Robertson and Leiter elaborated on this important aspect by using the idea of disk-magnetospheric interaction [8]. Further, by invoking the well known "Magnetic Propeller" mechanism, they offered a novel explanation for a hitherto unexplained universal correlation between observed radio and X-ray luminosities in black hole candidates[9]. In turn, such works strongly suggest, from an observational point of view, that BHCs are actually magnetized ECOs. Yet one might argue that the evidence that BHCs are actually magnetized ECOs is circumstantial, like much of the other "evidences" in Astrophysics. One might also argue that, in principle, there might be alternative explanations based on other models.

[edit] Quasar Q0957+561

The more or less direct evidence to this effect came in 2005 largely because of the pioneering and protracted efforts by another American astronomer Rudy Schild:[10].

"Schild monitored the quasar's brightness for 20 years, and led an international consortium of observers operating 14 telecopes to keep the object under steady around-the-clock watch at critical times."[11]

The quasar Q0957+561 revealed its structure with very high resolution because of microlensing by the stars of an intervening galaxy along its line of sight.
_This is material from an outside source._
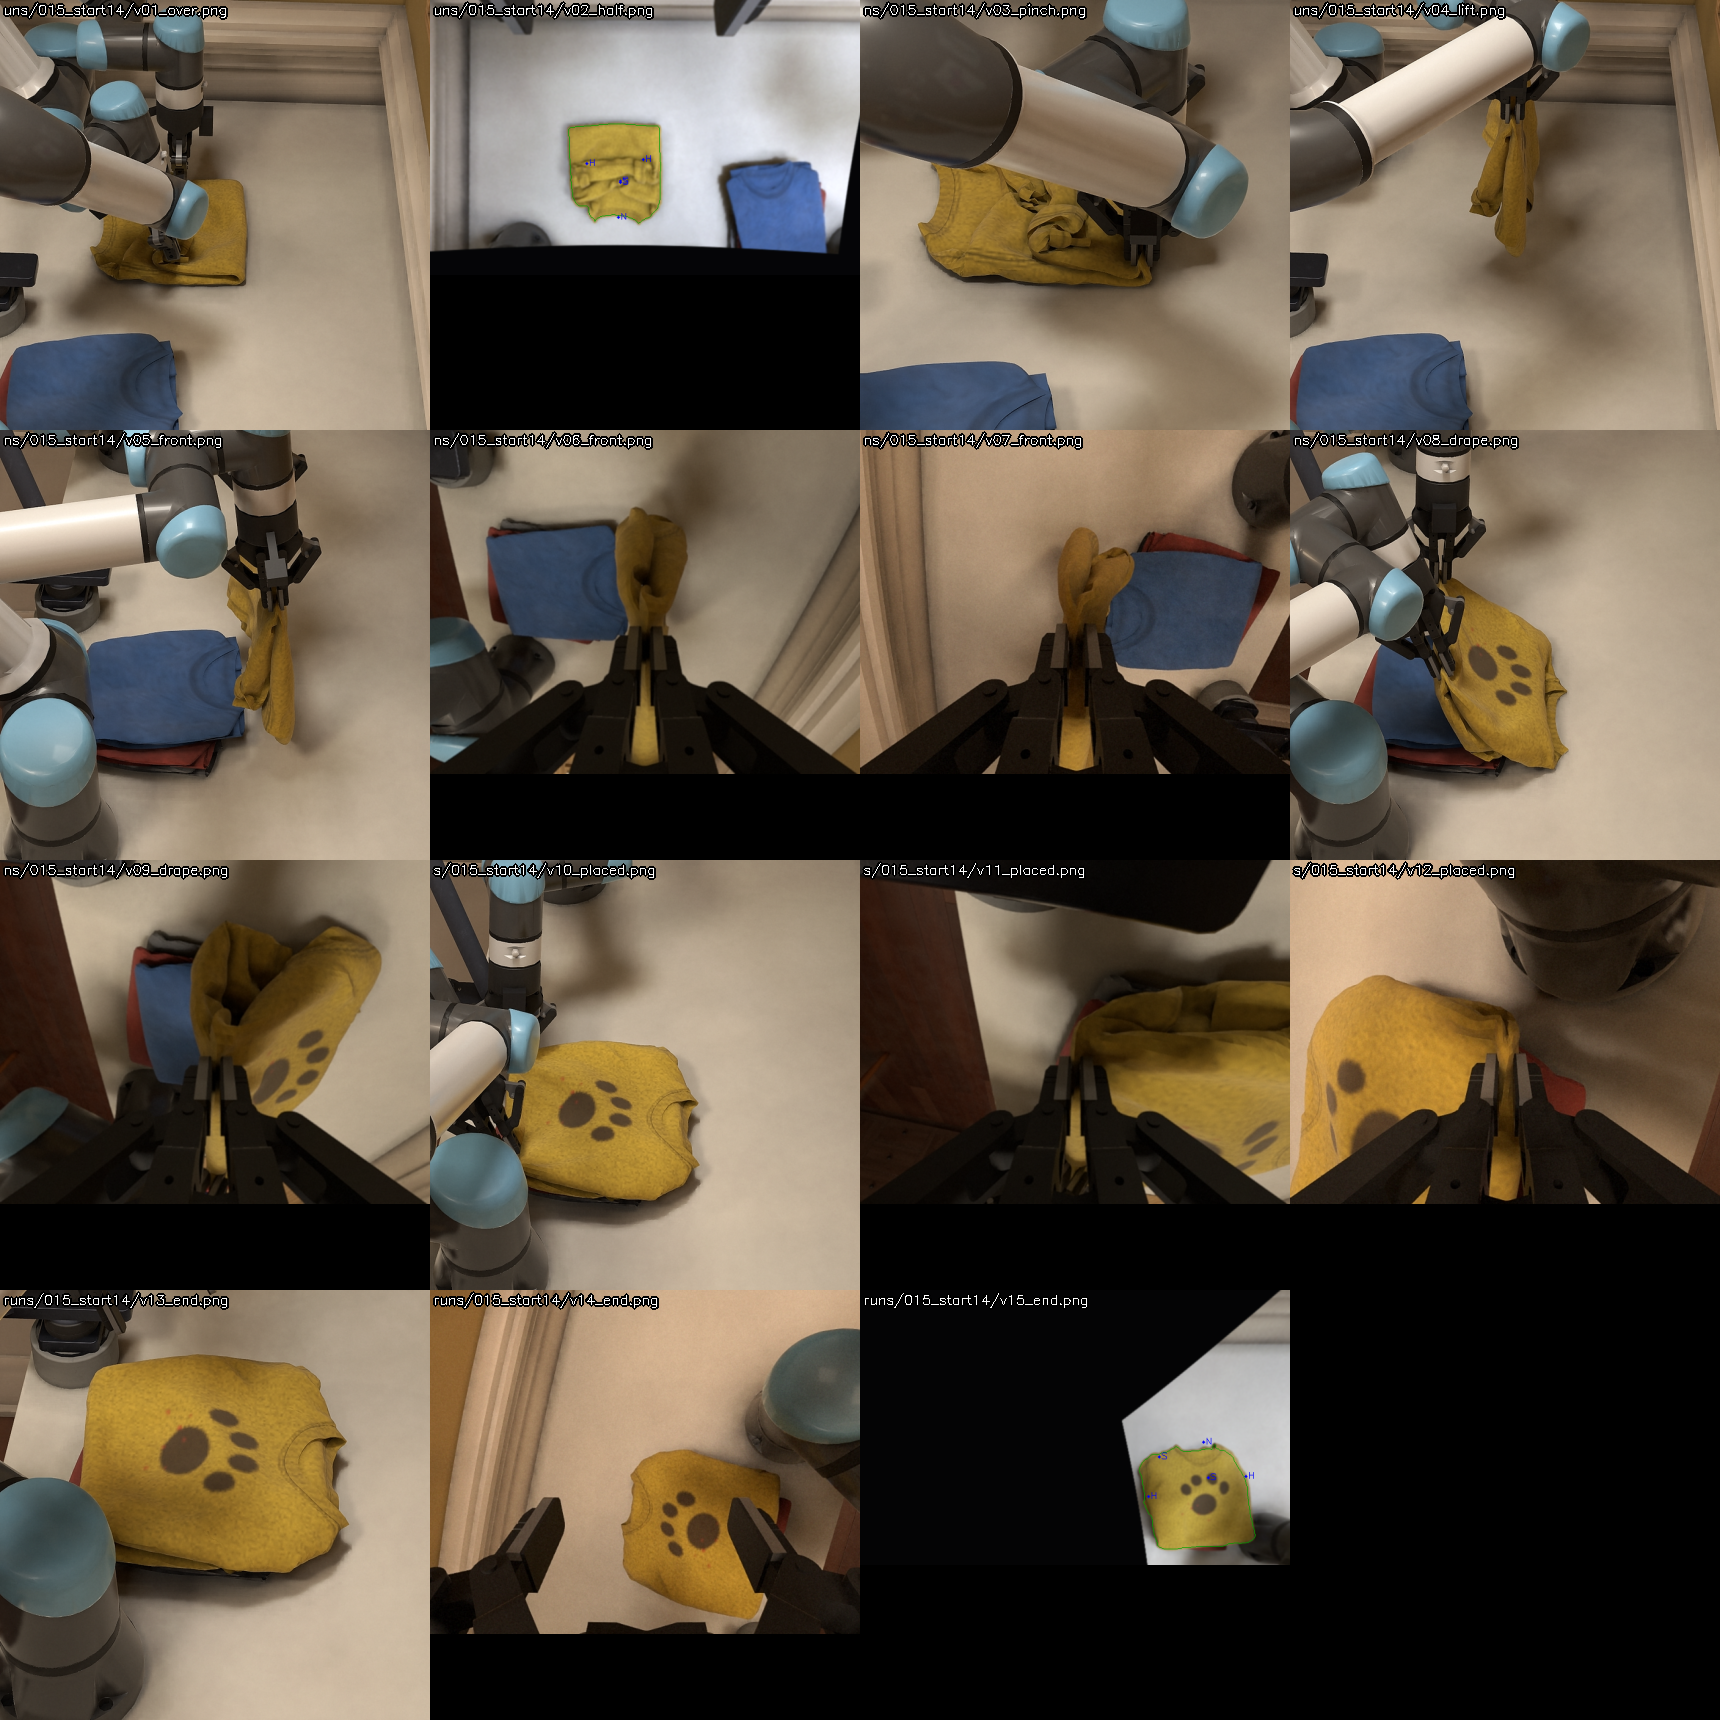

And this structure has broad similarity with the one expected from a magnetized neutron star endowed with an accretion disc.

The accretion flow in the equatorial plane is halted by the magnetic pressure of the central compact object and the inner radius of the disk is determined by the Alfven Radius. The accretion plasma flow then gets guided by the central dipole magnetic field towards the poles of the central magnetized compact object. During this process, the joint effect of spin and magnetic field may fling part of the accretion flow in an outward relativistic jet. Probably the fastest known astrophysical jet has a bulk Lorentz Factor of > 10, and it is associated with a X-ray binary Cir X-1 which contains a magnetized neutron star rather than BHC. This shows that presence of strong central magnetic field may be necessary to launch strong jets. There may be a wind outflow from the accretion disk itself. The magnetic push due to the central dipole field may also lend the wind an oppositely moving twin cusp-like structure. This "cusp like" picture may be compared with the hour glass like picture of magnetic field structure recently observed in a collapsing magnetized Molecular cloud[12].

Thus, the observations of the accretion disc of this quasar made with the aid of a gravitational lens seem to indicate that Q0957+561 has a magnetic field, which a black hole cannot have. The researchers deduced the existence of a magnetic field from the fact that the accretion disk has a gap of 4000 AU around the central object. A small part of the disk just outside of the gap seems to be glowing, which is interpreted as being a sign that the material is heated by a strong magnetic field. Such a glow is also expected because most of the accretion power is released at the inner edge of the disk, tructated by the magnetic pressure of the central compact object. In contrast, for BH accretion, eventhough, the inner edge of the disk formally lies at 3 Rg, where Rg is the Schwarzschild Radius, the flow is actually never truncated and, on the other hand, proceeds first to the EH and then, all the way up to the central singularity. The flow might get quasispherical in between and a glow is expected from region lying between the EH and the inner edge of the disk.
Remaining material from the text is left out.